Celles-ci ont été stockées à - 20 °C jusqu’aux analyses.
Les 17 congénères de dioxines
(2,3,7,8-polychlorodibenzo-p-dioxines/dibenzofuranes ou PCDD/F) et
les PCB coplanaires (PCB-77, PCB-81, PCB-126 et PCB-169) ont été
mesurés dans les lipides extraits du sérum. Les dosages ont été
effectués par chromatographie gazeuse couplée à la spectrométrie de
masse à haute résolution (GC/HRMS) [7-9]. Les résultats ont été
rapportés à la concentration des lipides sanguins dosés par une
méthode enzymatique. Les concentrations de ces composés ont été
exprimées en appliquant le concept d’équivalence toxique (TEQ), qui
consiste à pondérer la concentration de chaque congénère par un
facteur d’équivalence toxique exprimant sa toxicité par rapport à
celle de la 2,3,7,8-tétrachlorodibenzodioxine (TCDD), le congénère
le plus toxique [10]. Les échantillons ont été prélevés à jeun,
car, dans ces conditions, les concentrations en dioxines dans le
sérum, exprimées en TEQ, sont en équilibre avec celles présentes
dans les réservoirs graisseux, ce qui permet d’estimer la charge
corporelle en dioxines des volontaires [11].
Analyse statistique
L’analyse statistique a été effectuée à l’aide du programme SAS
version 8.02 [12]. Les variables ne présentant pas une distribution
normale ont subi une transformation logarithmique ou harmonique
avant l’application des tests paramétriques. Les comparaisons des
moyennes ont été effectuées par analyse de variance (ANOVA) suivie
d’un test de comparaison multiple de Dunnett (comparaison de chaque
groupe exposé avec le groupe témoin). L’homogénéité des prévalences
entre les groupes a été évaluée par un test χ2 de
Pearson. Les analyses de régression linéaire multiple ont été
faites en utilisant la méthode de sélection « pas à pas »

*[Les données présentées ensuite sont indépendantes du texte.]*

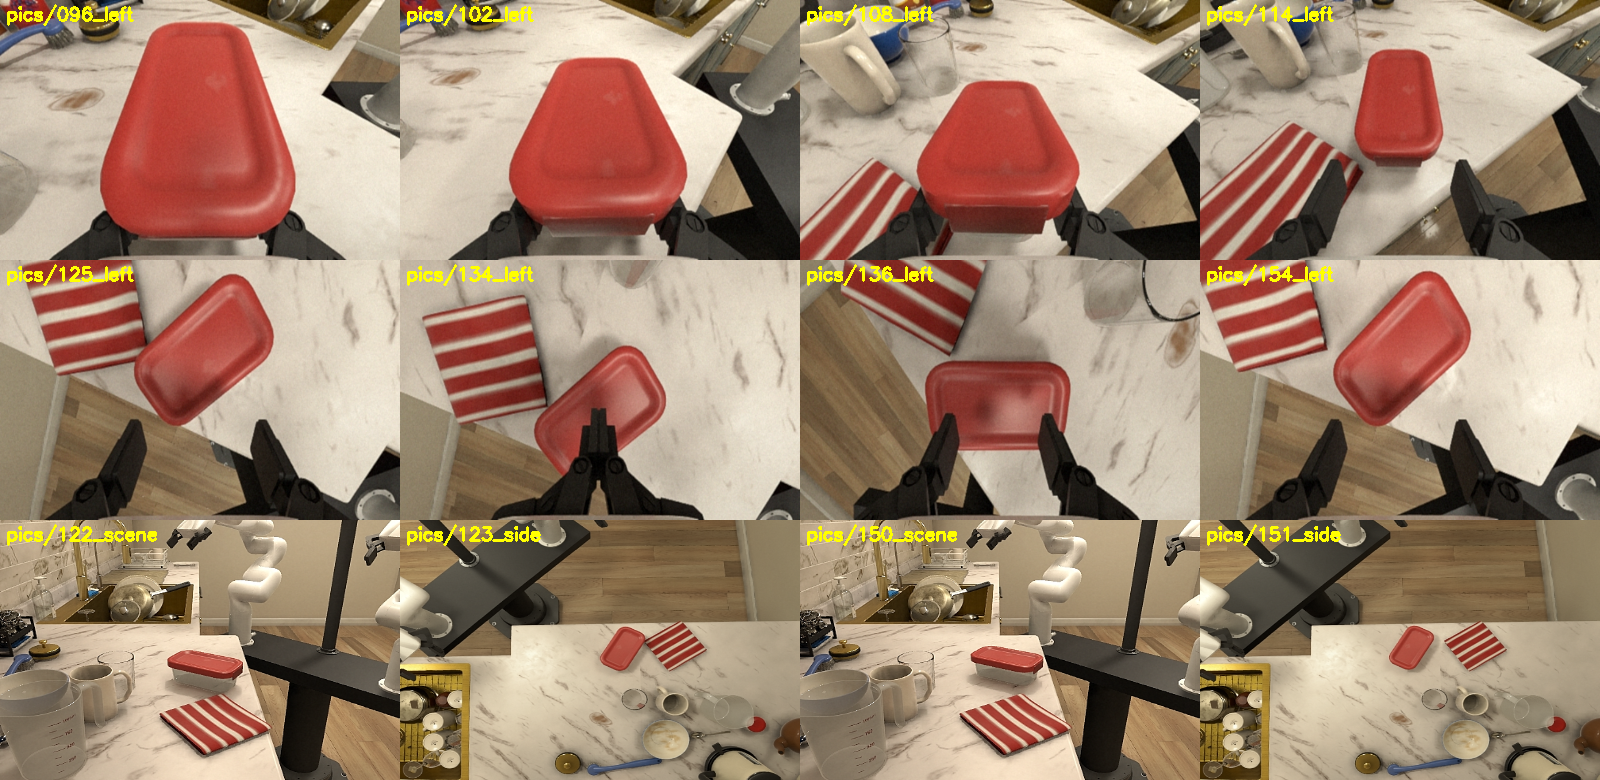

avec un seuil de signification de 0,25 pour entrer dans le modèle
et de 0,05 pour rester dans le modèle. Nous avons ajusté les
valeurs de dioxines ou de PCB coplanaires pour leurs déterminants
respectifs retenus dans le modèle. Le seuil de signification
statistique pour les différentes analyses a été fixé à 0,05.
Résultats
Les proportions d’hommes et de femmes étaient comparables dans les
quatre groupes étudiés. Il existait cependant quelques différences
concernant d’autres facteurs qui pourraient exercer un effet
confondant (tableau 1( Tableau 1
)). Comparés au reste de la population, les riverains de
l’incinérateur de Pont-de-Loup étaient significativement plus
jeunes (p = 0,005) tandis que les riverains de
l’incinérateur de Thumaide présentaient un indice de masse
corporelle (IMC) légèrement supérieur (p = 0,02). La
consommation de tabac ne variait pas significativement entre les
groupes, tant en ce qui concerne le nombre de fumeurs ou
d’ex-fumeurs que la quantité de tabac consommée. On notait
cependant une grande dispersion des valeurs dans les différents
groupes. La consommation d’alcool était plus élevée dans le groupe
de l’incinérateur de Thumaide (p = 0,036). Les quatre
groupes consommaient des quantités comparables de graisses
animales, ce qui est important puisque ces graisses constituent le
principal vecteur des dioxines. En revanche, en se limitant à la
consommation de graisse animale d’origine locale, de fortes
disparités apparaissaient entre les groupes. Le groupe témoin et
les riverains de l’incinérateur de Thumaide, caractérisés par une
localisation rurale, avaient une consommation de produits locaux
élevée. A contrario, les riverains de l’incinérateur de
Pont-de-Loup et surtout ceux de la sidérurgie avaient une
consommation de produits locaux nettement plus faible, ce qui
s’explique par la localisation urbaine et/ou industrielle de ces
installations. Enfin, on notait aussi des différences entre les
groupes concernant la consommation de poisson.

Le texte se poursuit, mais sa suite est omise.